Bunga Rampai Catatan Harian (4)
Jum’at 13 Oktober 2017
Hari ini mengikuti public discussion di daerah el Shawy dekat sungai Nil. Pembicara ialah Dr. Usman Syihab dari KBRI. Sebenarnya Public Discussion ini untuk orang Mesir sebab isinya mengenalkan K.H Ahmad Dahlan secara khusus berikut perjuangannya dan umumnya tentang Muhammadiyah kepada warga Mesir. Namun kami tetap antusias. Sambil pembiasaan istima’ sekaligus charging semangat hidup.
Sayang, sholat isya’ kami tertunda sekian lamanya. Saya menyesal sejadi-jadinya. Kenapa tadi tidak keluar barang sebentar untuk menjaga waktu sholat. Kenapa orang-orang hebat dan terpercaya (Kak Fardan, Kak Wahyudi) tiada nampak gelisah dengan keganjilan. Entah apa jadinya nanti saya bila berusaha tetap istiqomah mengutamakan dalam kondisi apapun. Barangkali patah-patah, penuh luka, atau kandas terbentur realitas.
Ketika hendak pulang, salah seorang senior, Mas Izam, nyeletuk, bahwa didaerah Nil kondisi relatif bersih dari sampah. Nyaman dan sejuk untuk dipandang. Walau ada beberapa tempat yang kotor, bukan berarti sedikit atau bahkan sama sekali tiada tempat yang bersih. Saya sedikit insyaf. Memang tiada adil memukul rata atau menggenalisir. Kendati demikian, gereget saya akan selalu tetap pada adanya perubahan agar Cairo (bagian-bagian komplek pemukiman) kian bersih.
Malam ini saya tidur pukul 23.05 CLT. Menulis dengan sedikit rasa malas.
Rabu, 18 Oktober 2017
Sudah beberapa hari saya tidak menulis. Banyak hal silih berganti datang mewarnai hari-hari saya. Beberapa ingin saya ceritakan walau tidak mendetail. Setidaknya, saya tidak membiarkan begitu saja sesuatu berlalu tanpa ada refleksi. Agar hati semakin tajam, otak semaikn terasah.
3 hari yang lalu, Ahad malam tepatnya, ketika saya sedang asyik menikmati murajaah hafalan saya di Masjid, seseorang dari belakang menepuk pelan pundak saya. Dalam kondisi mata yang terpejam tentu saja tepukan itu mengagetkan. Ternyata orang Mesir yang sedari tadi menyimak saya. Dirasakannya janggal dalam bacaan saya di surat Al-Qiyamah. Saya diminta mengulang dari depan, lalu sembari menyimak ia membetulkan. Mengajari tahsin dengan lebih baik. Jadilah 30 menit saya di permulaan mala itu habis untuk menimba ilmu dengan laki-laki tersebut.
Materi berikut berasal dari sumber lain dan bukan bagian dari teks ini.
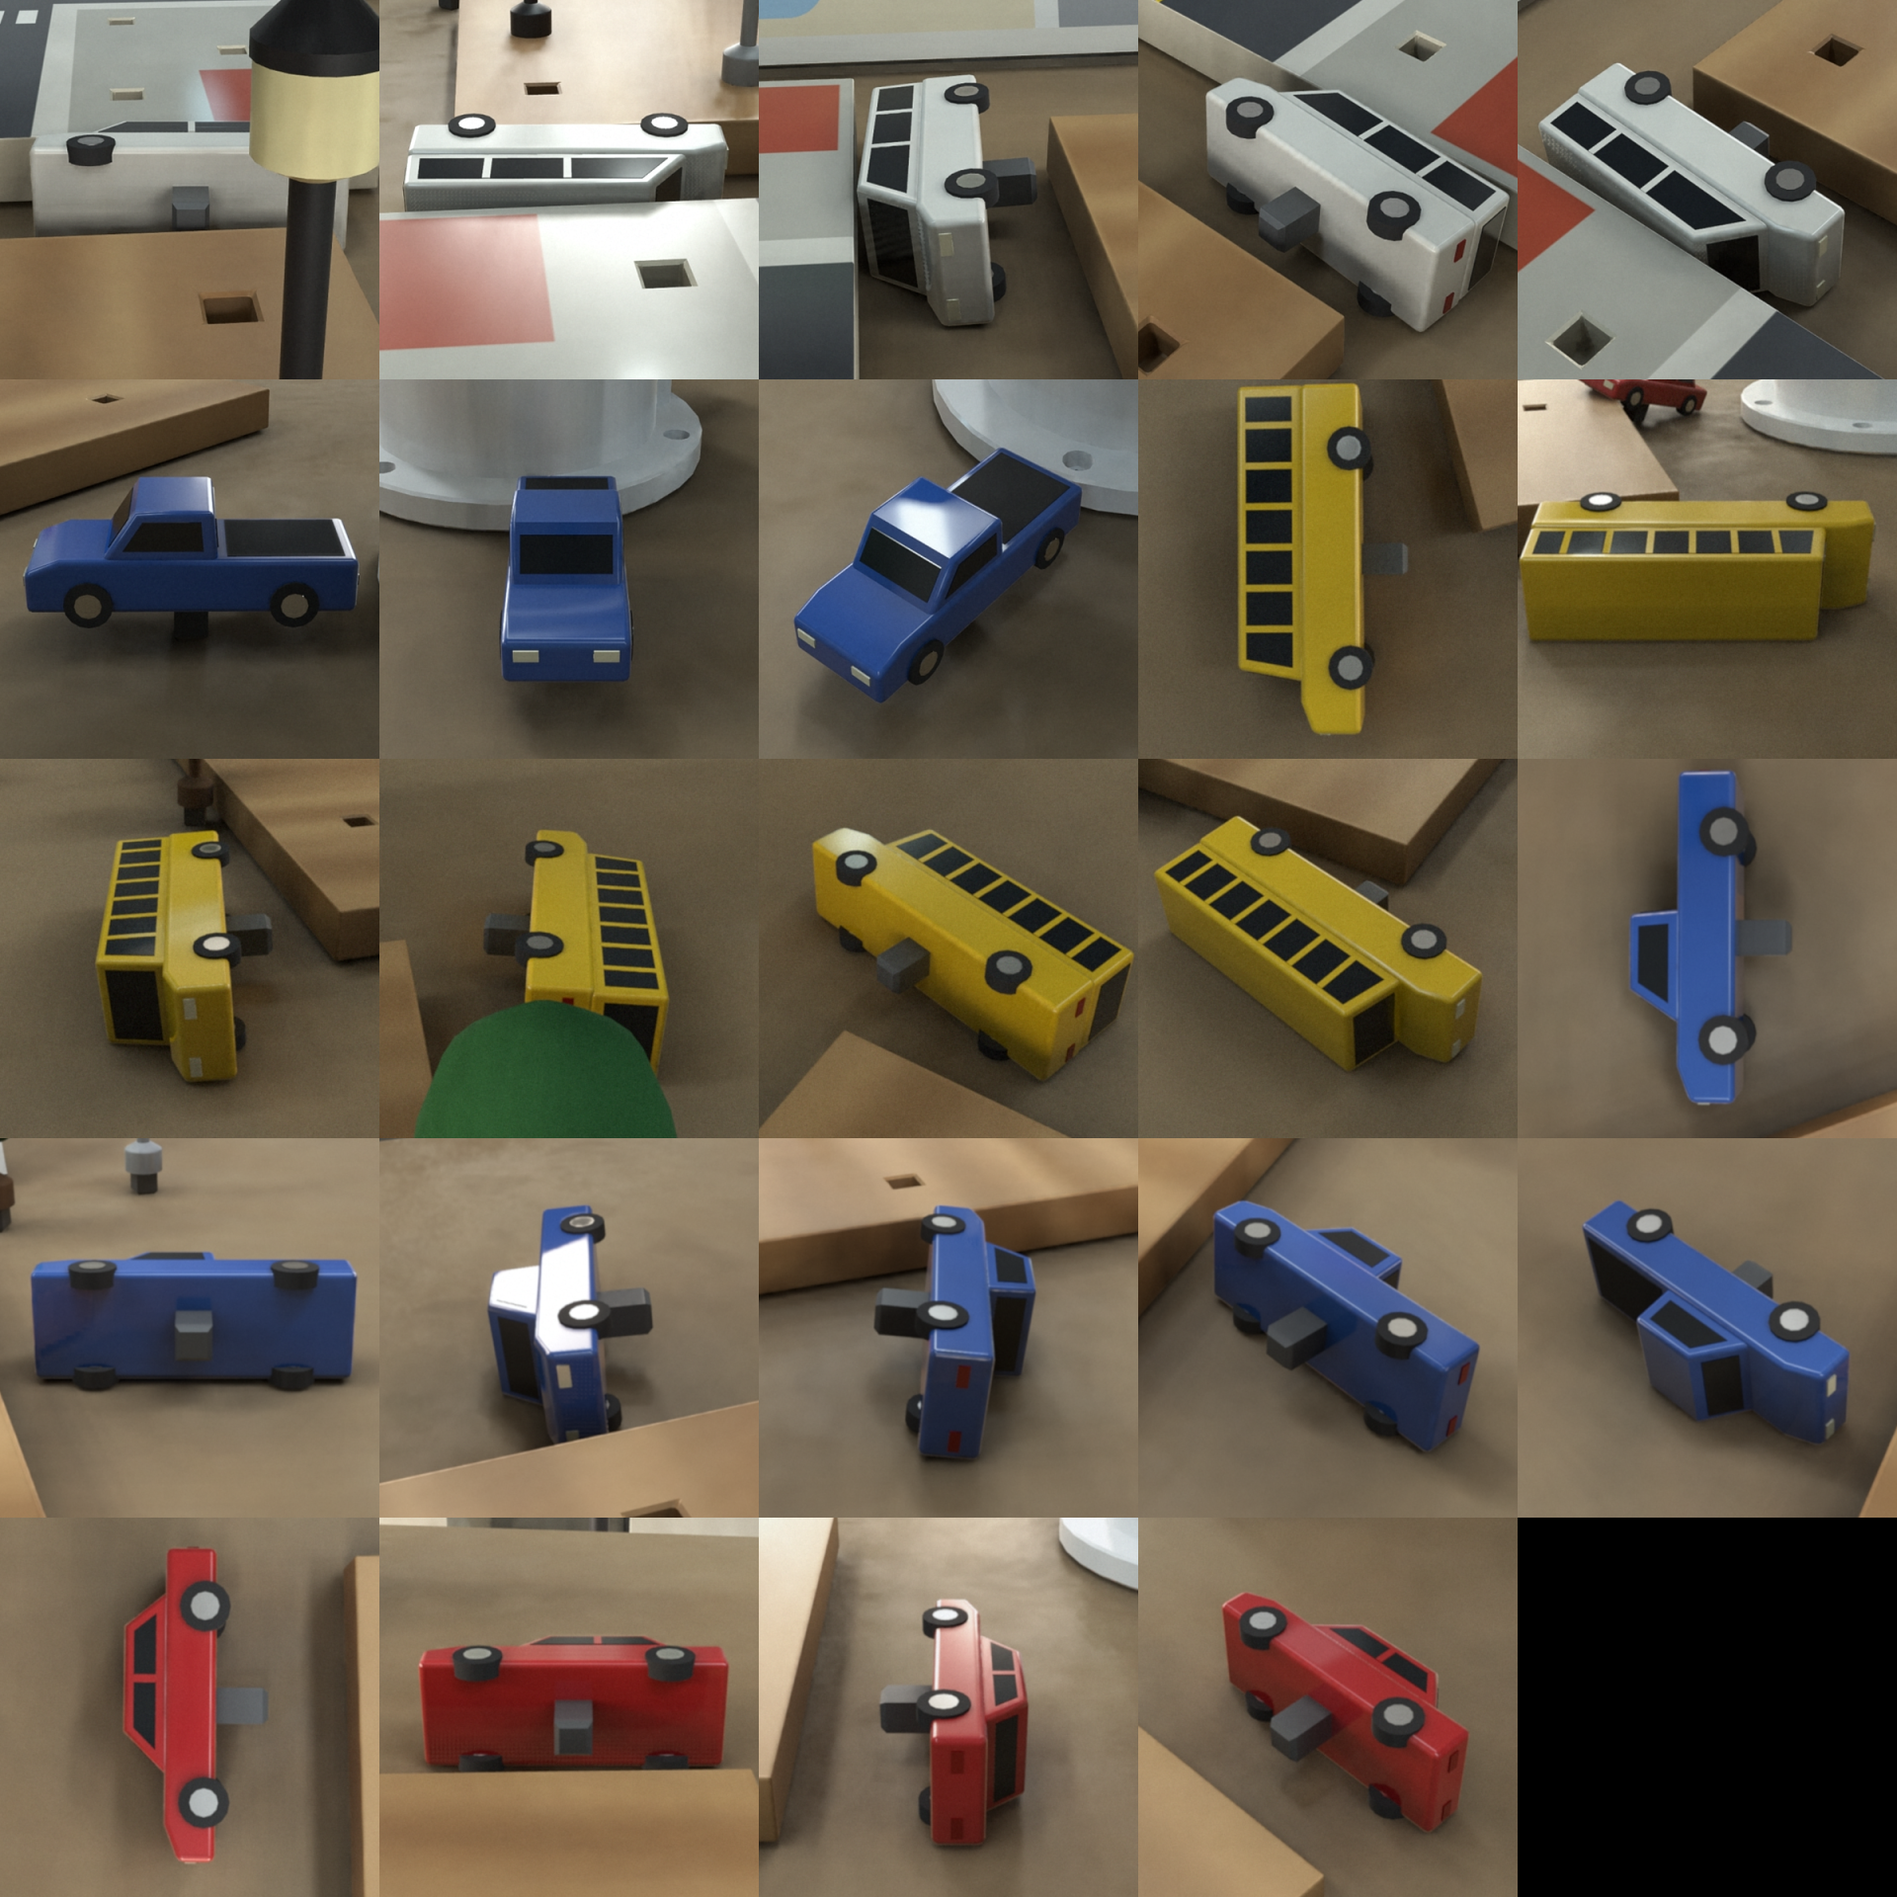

Orang mesir memang ramah dan senang menebar kebaikan. Walau bicara saya agak terbata, dapat saya tangkap bahwa beliau mahasiswa Azhar tingkat 4 fakultas syariah. Namanya Abdullah (kalau tidak keliru). Di akhir pembicaraan ia bertanya apakah peci saya mau dijadikan hadiah untuknya. Haha. Entah serius atau bercanda, saya jawab besok saja saya kasih yang lain. Sampai saat ini kami belum lagi ngobrol. Saya berhutang budi padanya, atas kehangatan dan samudra ilmunya yang bersedia dicipratkan pada saya.
Lalu Senin malam kemaren, pihak asrama mengadakan semacam public discussion mengundang pembicara mahasiswa mesir kandidat doktor dari indonesia. Namanya Mahkamah Mahdin. Katanya murid langsung Syekh Ali Jum’ah. Pembahasan malam itu tentang manhaj Al Azhar. Sejak Curriculum Vitae pembicara dibacakan saya sudah sepakat dengan otak saya untuk melahirkan pertanyaan, kendati belum tau apa yang dibicarakan. Saya rasa itu sebuah dorongan untuk memeras otak sedemikian rupa selain mengasah sikap kritis dan analitis.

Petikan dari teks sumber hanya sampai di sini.